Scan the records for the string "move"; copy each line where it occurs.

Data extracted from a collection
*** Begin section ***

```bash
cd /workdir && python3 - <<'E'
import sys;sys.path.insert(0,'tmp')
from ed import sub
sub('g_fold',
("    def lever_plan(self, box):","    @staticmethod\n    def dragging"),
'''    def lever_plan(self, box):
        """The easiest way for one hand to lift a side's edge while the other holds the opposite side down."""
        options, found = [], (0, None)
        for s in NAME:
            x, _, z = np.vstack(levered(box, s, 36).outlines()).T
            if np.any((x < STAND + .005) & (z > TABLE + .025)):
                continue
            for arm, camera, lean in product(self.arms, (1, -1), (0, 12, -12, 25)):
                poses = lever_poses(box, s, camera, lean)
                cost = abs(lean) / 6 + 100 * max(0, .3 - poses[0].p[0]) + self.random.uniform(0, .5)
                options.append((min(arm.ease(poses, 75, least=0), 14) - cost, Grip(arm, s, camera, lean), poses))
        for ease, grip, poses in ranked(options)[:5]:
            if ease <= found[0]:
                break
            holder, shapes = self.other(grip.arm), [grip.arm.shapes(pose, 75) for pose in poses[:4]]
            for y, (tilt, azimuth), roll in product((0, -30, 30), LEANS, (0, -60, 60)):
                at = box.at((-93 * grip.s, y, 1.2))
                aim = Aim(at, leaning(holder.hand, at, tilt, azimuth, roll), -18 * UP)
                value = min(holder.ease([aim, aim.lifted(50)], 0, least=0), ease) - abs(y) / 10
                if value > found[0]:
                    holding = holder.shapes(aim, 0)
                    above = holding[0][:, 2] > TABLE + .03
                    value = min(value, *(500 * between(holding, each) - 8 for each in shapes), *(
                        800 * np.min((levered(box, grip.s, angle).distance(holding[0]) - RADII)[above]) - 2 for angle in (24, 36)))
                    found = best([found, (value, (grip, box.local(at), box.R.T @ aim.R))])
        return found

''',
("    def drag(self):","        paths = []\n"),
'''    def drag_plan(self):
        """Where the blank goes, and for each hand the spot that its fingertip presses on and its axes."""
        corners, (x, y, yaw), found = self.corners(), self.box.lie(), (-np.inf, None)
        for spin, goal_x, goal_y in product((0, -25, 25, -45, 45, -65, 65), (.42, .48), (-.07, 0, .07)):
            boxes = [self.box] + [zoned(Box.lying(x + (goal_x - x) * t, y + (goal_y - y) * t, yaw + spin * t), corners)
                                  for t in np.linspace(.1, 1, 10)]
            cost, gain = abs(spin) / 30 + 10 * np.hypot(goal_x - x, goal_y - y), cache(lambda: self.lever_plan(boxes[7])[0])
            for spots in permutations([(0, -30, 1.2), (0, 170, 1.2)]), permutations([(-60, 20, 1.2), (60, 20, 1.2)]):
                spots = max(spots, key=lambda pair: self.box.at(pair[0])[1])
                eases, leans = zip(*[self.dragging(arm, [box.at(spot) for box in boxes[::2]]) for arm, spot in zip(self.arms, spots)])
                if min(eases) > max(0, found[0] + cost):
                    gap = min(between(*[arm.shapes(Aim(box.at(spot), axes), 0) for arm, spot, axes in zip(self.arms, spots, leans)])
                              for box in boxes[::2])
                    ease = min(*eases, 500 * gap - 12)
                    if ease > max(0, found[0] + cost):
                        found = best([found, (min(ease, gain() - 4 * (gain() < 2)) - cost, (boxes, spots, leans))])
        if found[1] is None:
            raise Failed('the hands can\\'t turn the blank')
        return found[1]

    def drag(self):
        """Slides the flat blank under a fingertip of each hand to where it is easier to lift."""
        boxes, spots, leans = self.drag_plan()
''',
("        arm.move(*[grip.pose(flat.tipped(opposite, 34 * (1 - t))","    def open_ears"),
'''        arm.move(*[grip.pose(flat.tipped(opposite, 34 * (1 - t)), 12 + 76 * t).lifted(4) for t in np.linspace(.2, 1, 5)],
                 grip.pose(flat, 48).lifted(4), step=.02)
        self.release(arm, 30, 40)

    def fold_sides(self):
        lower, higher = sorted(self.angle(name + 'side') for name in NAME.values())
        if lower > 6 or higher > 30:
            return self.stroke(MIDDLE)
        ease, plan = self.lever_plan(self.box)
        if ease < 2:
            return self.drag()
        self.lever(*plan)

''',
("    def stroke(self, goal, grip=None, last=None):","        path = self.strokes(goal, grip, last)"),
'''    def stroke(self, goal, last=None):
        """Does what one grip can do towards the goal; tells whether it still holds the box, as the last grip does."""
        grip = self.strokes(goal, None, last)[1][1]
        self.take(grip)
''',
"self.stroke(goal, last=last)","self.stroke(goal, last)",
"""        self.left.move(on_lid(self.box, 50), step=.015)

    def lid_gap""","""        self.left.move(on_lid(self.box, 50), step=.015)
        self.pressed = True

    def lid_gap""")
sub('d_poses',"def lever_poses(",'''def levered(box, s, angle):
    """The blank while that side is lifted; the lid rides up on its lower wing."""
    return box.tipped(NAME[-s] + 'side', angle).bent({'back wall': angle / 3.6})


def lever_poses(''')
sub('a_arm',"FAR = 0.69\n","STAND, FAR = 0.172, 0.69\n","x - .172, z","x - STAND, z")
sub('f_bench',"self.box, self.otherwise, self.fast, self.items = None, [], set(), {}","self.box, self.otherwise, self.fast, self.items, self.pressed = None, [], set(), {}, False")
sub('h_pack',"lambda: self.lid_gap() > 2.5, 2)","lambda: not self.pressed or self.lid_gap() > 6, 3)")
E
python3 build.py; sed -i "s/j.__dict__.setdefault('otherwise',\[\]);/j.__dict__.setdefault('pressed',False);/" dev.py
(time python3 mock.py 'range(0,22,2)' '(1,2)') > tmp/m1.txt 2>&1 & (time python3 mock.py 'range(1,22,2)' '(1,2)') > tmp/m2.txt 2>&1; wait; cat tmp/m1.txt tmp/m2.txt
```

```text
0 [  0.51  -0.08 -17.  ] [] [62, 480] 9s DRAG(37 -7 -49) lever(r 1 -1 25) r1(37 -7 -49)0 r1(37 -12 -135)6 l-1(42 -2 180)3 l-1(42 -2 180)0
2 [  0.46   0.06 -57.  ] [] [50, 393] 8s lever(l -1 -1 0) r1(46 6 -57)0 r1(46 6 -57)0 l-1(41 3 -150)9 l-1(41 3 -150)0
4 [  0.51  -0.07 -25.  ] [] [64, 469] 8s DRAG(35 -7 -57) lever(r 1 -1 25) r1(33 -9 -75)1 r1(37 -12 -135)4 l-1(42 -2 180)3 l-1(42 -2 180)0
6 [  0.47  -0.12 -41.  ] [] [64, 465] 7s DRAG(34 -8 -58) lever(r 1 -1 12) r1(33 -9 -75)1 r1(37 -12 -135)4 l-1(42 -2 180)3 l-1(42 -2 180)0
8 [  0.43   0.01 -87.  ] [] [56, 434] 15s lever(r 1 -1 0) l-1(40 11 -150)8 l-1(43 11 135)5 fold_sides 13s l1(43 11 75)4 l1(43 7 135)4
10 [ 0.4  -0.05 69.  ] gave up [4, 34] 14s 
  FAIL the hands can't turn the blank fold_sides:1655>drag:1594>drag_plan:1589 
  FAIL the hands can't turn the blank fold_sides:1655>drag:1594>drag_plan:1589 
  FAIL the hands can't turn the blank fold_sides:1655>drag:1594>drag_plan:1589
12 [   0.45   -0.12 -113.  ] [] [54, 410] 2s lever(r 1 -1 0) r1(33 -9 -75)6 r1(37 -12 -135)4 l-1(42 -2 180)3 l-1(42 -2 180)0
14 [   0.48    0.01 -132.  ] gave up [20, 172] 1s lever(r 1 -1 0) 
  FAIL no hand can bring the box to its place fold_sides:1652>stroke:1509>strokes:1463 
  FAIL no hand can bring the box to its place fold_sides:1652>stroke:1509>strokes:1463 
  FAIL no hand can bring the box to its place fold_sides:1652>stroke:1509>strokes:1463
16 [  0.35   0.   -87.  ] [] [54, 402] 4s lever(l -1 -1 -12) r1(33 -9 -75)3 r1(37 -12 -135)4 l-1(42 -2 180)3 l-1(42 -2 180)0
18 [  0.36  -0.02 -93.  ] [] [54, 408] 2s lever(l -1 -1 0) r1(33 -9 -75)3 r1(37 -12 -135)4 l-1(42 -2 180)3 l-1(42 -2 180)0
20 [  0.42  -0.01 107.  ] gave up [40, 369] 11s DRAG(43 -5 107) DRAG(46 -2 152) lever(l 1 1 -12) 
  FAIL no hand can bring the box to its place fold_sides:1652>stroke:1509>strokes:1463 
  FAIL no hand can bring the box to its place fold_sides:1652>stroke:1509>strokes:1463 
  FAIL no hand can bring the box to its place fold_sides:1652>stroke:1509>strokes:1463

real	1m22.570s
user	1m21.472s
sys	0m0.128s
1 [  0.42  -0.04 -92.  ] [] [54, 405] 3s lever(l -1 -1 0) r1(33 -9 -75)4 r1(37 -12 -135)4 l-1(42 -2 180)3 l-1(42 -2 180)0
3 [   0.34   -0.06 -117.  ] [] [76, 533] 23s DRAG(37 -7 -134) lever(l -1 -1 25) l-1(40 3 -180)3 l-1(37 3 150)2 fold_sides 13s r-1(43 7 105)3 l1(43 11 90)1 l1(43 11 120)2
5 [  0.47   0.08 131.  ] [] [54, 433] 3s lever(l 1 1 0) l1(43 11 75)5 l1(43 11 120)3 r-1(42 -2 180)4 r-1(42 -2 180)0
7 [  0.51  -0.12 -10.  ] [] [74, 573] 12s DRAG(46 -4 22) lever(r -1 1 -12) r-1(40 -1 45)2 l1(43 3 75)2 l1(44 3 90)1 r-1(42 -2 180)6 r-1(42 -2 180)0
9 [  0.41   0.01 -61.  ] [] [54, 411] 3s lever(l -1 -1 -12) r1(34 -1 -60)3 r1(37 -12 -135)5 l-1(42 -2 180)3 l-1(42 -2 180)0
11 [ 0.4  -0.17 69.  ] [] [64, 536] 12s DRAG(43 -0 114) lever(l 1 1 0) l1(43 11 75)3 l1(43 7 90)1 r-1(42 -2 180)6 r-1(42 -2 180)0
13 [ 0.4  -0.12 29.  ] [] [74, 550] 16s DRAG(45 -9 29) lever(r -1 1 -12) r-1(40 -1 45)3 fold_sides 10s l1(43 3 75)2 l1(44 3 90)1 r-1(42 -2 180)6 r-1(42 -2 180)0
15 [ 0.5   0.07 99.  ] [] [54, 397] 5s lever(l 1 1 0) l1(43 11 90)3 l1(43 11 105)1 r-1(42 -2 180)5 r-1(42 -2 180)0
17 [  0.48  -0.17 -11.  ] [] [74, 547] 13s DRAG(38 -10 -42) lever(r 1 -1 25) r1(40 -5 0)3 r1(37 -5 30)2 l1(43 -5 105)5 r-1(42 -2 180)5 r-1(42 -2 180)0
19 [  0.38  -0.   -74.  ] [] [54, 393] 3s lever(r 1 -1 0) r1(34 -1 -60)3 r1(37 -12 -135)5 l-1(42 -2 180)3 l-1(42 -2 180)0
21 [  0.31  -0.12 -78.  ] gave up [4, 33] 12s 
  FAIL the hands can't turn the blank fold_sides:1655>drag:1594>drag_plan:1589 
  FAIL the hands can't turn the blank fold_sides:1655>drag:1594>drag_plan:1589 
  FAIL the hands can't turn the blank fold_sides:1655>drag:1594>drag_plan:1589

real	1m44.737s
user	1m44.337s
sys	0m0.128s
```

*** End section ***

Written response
("        arm.move(*[grip.pose(flat.tipped(opposite, 34 * (1 - t))","    def open_ears"),
'''        arm.move(*[grip.pose(flat.tipped(opposite, 34 * (1 - t)), 12 + 76 * t).lifted(4) for t in np.linspace(.2, 1, 5)],
"""        self.left.move(on_lid(self.box, 50), step=.015)
    def lid_gap""","""        self.left.move(on_lid(self.box, 50), step=.015)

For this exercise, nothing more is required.